Barriers To Widespread Adoption
A recent survey found that less than 5% of device software engineers make regular use of static analysis tools [7]. Engineers cited the following main technical barriers to adoption: poor integrated development environment (IDE) integration and prohibitive execution time.

IDE Integration. Commercial static analyzers often run as separate tools, distinct from the tool chain used to develop and build application software. Thus, users must separately install, license, and configure the analyzer. Configuration can often be time consuming, requiring days of customization in order to cajole the analyzer into processing the user's particular dialect of source code.

An alternative approach performs static analysis within the same compiler used to build software. This provides several advantages, including the obvious benefit of reducing the time to effective usage.

Since static analysis is performed by the compiler, it doesn't need to make guesses regarding the proper application of build options, location of include header files and directories, or the definitions of preprocessor macros. In fact, software projects are often built by development teams in multiple configurations.
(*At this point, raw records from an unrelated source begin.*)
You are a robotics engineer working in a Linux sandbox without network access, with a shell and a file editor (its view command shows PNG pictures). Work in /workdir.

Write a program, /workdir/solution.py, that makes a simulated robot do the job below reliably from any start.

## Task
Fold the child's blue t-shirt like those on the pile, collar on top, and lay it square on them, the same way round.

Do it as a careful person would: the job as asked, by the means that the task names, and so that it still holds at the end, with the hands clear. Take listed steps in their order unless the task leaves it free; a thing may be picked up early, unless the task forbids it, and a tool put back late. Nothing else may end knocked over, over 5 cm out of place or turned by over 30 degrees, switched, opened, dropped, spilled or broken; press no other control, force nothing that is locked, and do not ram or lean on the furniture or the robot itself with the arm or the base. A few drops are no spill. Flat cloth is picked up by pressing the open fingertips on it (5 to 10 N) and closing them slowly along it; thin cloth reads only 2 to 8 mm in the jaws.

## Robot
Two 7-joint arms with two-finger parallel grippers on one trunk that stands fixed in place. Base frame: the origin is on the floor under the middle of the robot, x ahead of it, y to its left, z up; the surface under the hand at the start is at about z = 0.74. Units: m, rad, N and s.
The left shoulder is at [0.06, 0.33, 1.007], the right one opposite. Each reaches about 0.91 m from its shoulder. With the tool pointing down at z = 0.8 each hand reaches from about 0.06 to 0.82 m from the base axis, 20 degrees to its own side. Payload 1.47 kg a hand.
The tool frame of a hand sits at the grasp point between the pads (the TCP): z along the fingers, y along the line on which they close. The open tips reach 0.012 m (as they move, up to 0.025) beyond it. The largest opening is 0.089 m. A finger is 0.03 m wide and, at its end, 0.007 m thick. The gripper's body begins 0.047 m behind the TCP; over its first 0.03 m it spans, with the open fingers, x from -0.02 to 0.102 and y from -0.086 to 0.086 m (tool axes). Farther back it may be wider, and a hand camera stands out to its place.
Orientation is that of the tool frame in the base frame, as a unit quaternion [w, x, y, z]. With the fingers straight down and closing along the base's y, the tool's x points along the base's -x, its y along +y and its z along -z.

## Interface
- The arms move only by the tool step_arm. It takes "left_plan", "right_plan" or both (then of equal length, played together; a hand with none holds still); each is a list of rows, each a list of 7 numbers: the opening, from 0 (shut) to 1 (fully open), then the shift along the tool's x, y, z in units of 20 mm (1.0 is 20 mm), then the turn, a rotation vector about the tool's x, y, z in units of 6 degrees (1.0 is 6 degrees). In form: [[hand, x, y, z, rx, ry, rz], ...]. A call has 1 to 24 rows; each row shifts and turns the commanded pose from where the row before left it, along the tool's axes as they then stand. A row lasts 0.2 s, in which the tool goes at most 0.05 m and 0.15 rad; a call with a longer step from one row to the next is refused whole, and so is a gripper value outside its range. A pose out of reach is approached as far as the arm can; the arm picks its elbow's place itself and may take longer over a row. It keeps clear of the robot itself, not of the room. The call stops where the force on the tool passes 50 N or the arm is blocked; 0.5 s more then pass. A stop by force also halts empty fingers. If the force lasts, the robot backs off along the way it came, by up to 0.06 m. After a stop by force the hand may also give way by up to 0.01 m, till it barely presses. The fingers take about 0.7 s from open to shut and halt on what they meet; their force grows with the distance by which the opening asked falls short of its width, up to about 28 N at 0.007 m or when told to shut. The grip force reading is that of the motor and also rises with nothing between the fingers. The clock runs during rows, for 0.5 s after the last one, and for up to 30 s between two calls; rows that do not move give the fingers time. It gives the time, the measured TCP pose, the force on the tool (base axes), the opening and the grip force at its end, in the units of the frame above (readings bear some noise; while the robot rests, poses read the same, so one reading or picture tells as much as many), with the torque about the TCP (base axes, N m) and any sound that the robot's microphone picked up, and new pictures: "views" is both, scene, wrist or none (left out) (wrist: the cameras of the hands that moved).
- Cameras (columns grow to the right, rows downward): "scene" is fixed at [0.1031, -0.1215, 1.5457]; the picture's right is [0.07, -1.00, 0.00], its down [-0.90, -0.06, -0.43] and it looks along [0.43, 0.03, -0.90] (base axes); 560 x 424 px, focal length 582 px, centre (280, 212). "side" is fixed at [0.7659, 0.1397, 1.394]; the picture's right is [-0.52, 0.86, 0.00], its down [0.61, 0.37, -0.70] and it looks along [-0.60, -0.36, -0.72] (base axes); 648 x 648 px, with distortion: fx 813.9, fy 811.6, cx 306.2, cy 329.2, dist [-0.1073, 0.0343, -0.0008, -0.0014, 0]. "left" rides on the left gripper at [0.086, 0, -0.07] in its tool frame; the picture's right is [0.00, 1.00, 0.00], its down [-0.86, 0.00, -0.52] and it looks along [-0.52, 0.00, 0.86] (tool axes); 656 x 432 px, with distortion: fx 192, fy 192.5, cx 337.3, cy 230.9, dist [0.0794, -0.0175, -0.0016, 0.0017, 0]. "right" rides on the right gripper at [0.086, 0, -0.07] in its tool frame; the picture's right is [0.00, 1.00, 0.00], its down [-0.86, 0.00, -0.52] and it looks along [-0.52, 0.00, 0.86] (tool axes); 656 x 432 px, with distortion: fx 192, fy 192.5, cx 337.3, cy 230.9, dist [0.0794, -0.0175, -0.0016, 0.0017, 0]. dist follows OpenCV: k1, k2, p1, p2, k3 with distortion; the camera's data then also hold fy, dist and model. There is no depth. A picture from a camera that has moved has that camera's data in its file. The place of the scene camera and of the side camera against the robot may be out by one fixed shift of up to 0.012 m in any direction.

By running within the compiler, the analyzer sees each distinct configuration in its precise deployed form.

Flaws discovered by the static analyzer can be interleaved with the other standard diagnostics output by the compiler (Figure 5 below). Furthermore, common IDE integrations between the project builder and the editor augment the usability of the static analysis tool: when a static analysis flaw is reported during the build process, the user can hyperlink from the builder's output window back to the source code quickly, rectify the error, and then return to building the program.

Figure 5 - Integration of static analysis with project builder

With proper project management integration, static analysis becomes merely another option that any developer can easily enable or disable from an options menu.

Execution Time. Many commercial static analyzers require orders of magnitude more execution time than a regular compile. Large software projects may require hours, days, even weeks of analysis time. This execution cost presents a barrier to adoption, causing static analysis, if used at all, to be employed only periodically or during test phases.

Static analysis tools could enjoy improved adoption if execution time can be reduced to a level that encourages constant use; developers can detect flaws while software is first written and before it is ever committed to a configuration management system.

Here again is where the integrated compiler approach proves beneficial. The static analysis engine can take advantage of compiler dataflow analysis, constant propagation, and path pruning algorithms, developed and tuned over many years for execution time efficiency of complex code optimizations, to improve run-time performance.

Secondly, the total time to build and analyze software would be reduced since the compiler uses a single parsing pass of the code to perform both compilation and analysis.

Integration with the compiler may also enable the analyzer to take advantage of the IDE's existing distributed build mechanism. As a result, the parsing pass for the project's source code can be distributed across idle workstation assets on a user's network, dramatically reducing the total analysis time.

Static analyzers could also be integrated with the IDE's project management system. The project manager typically uses dependency analysis to monitor which code subroutines have changed since the most recent build. In much the same way, static analysis can be limited to the program subgraph affected by the last modification. This optimization dramatically reduces analysis time when used throughout the software development cycle.

Studies have shown that an application of static analysis that takes advantage of compiler integration, change dependency analysis, and IDE distributed processing yields analysis times comparable with traditional compilation times, thereby removing an important barrier to adoption.